When the adjoint exists, it is related to the transpose in the following way. For the moment, I restrict my attention to linear operators $A:V\rightarrow V$ on a single Hilbert space; the generalization $A:V\rightarrow W$ is conceptually straightforward.
The inner product defines a canonical isomorphism between $V$ and $V^*$; to each vector $v\in V$ we associate a dual vector $\tilde v \in V^*$ where
$$\tilde v := \langle v,\bullet\rangle$$
In component form, $\tilde v_i = g_{ij} v^j$. Given this bijection, we can now state the relationship between the transpose and adjoint:
$$A^\mathrm T \tilde v = \langle A^\dagger v,\bullet\rangle$$
In component form,
$$(A^\mathrm T)_i^{\ \ j} = g_{i\ell} (A^\dagger)^\ell_{\ \ k} g^{kj}$$
and in matrix form,
$$A^\mathrm T = g \cdot A^\dagger \cdot g^{-1}$$
In other words, the action of the transpose on a dual vector can be understood as first raising the index on the covector, then acting on it with $A^\dagger$, and finally lowering the index again.
As an important note, if we choose an orthonormal basis such that $g_{ij}=\delta_{ij}$, then the components of the transpose are numerically equal to the components of the adjoint.
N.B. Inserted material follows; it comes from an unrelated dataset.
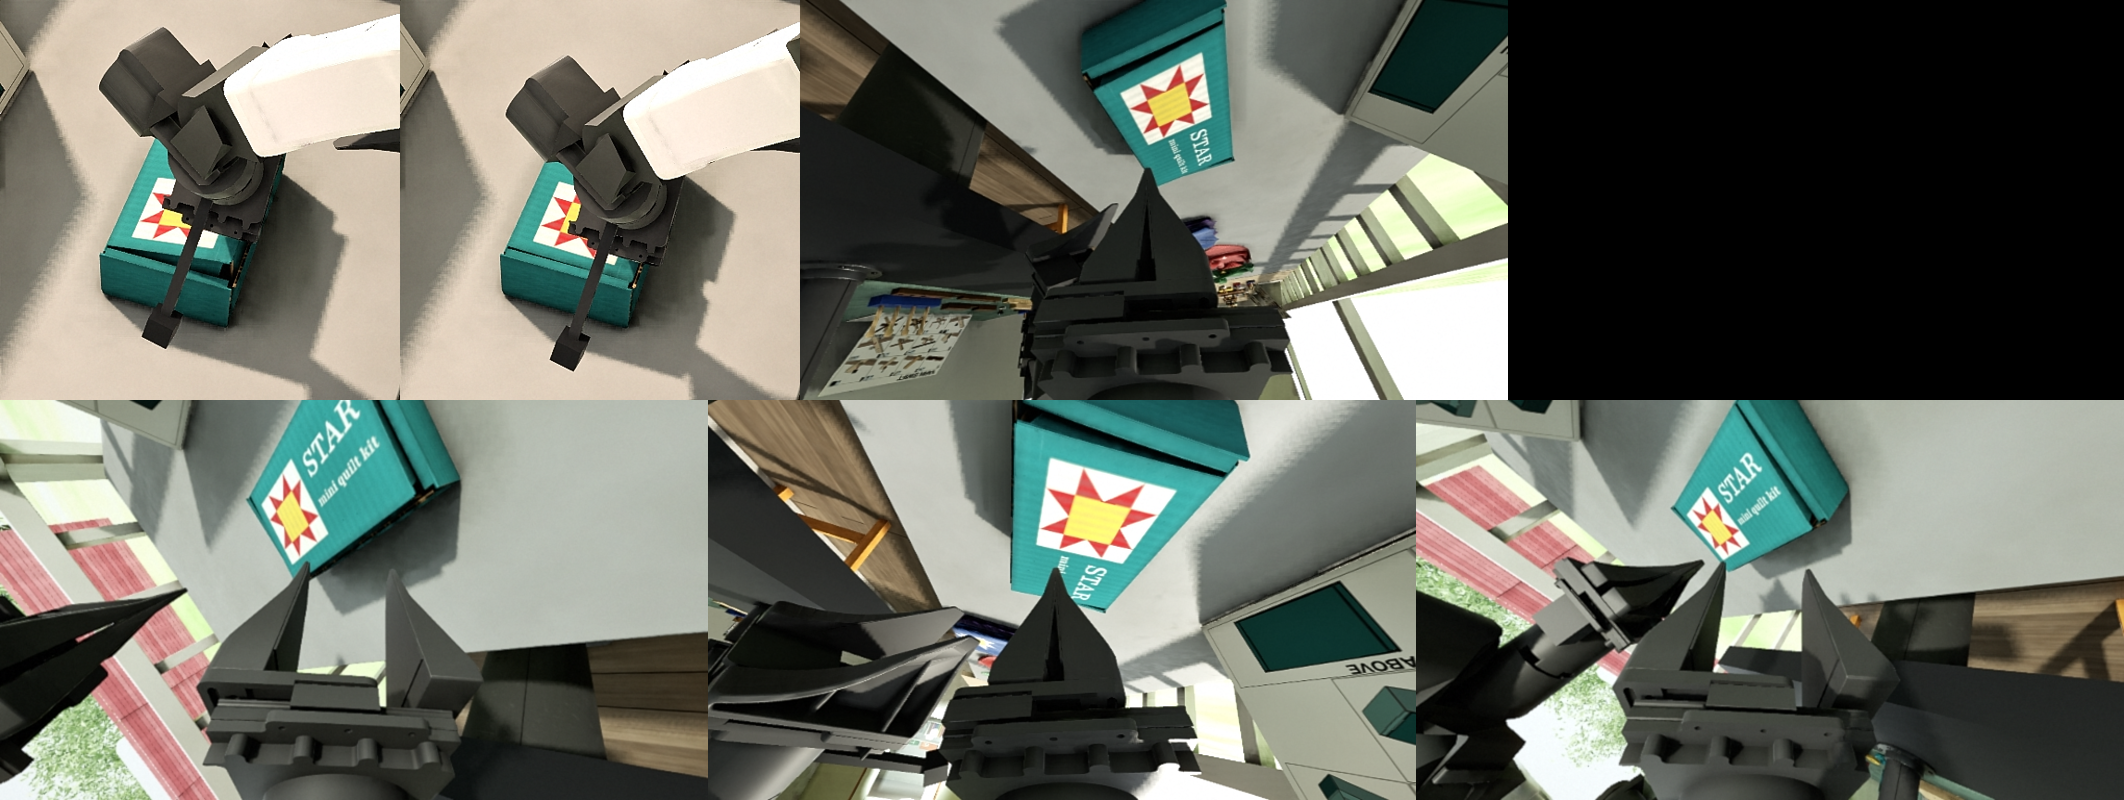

For example, $(A^\mathrm T)_1^{\ \ 2} = (A^\dagger)^1_{\ \ 2}$. If we use the row-column convention for writing out these components in square arrays, then the matrix representations of these operators are identical - but it's important to remember that (i) this assumes that the basis in question is orthonormal, and (ii) we should not confuse the operators with their components.
What is Symmetry?
There are several definitions of symmetry which are usually quite closely related.
A linear operator on a (finite-dimensional) vector space equipped with an inner product is called symmetric if $A= A^\dagger$. In physics, we often call such operators "hermitian," especially in quantum mechanics.
On the other hand, in elementary linear algebra we usually define a linear operator $A:V\rightarrow V$ as being symmetric if $A=A^\mathrm T$. However, note that based on the formalism developed above, that doesn't make sense; $A$ and $A^\mathrm T$ act on different spaces. However, since $V$ and $V^*$ are isomorphic and a choice of basis $\{\hat e_i\}$ for $V$ induces a choice of basis $\hat \{\epsilon^i\}$ on $V^*$ such that $\hat \epsilon^i(\hat e_j)= \delta^i_j$, we may define $A$ as symmetric if $A$ and $A^\mathrm T$ are equal component-wise. That is, they are not the same as maps, but they have the same components as long as we choose canonically-related bases $\{\hat e_i\}$ and $\{\hat \epsilon^i\}$ for the two spaces.
Finally, a bilinear form $g$ is symmetric if, for all vectors $v,w\in V$, we have that $g(v,w)=g(w,v)$. In component form, this is just the statement that $g_{ij}=g_{ji}$.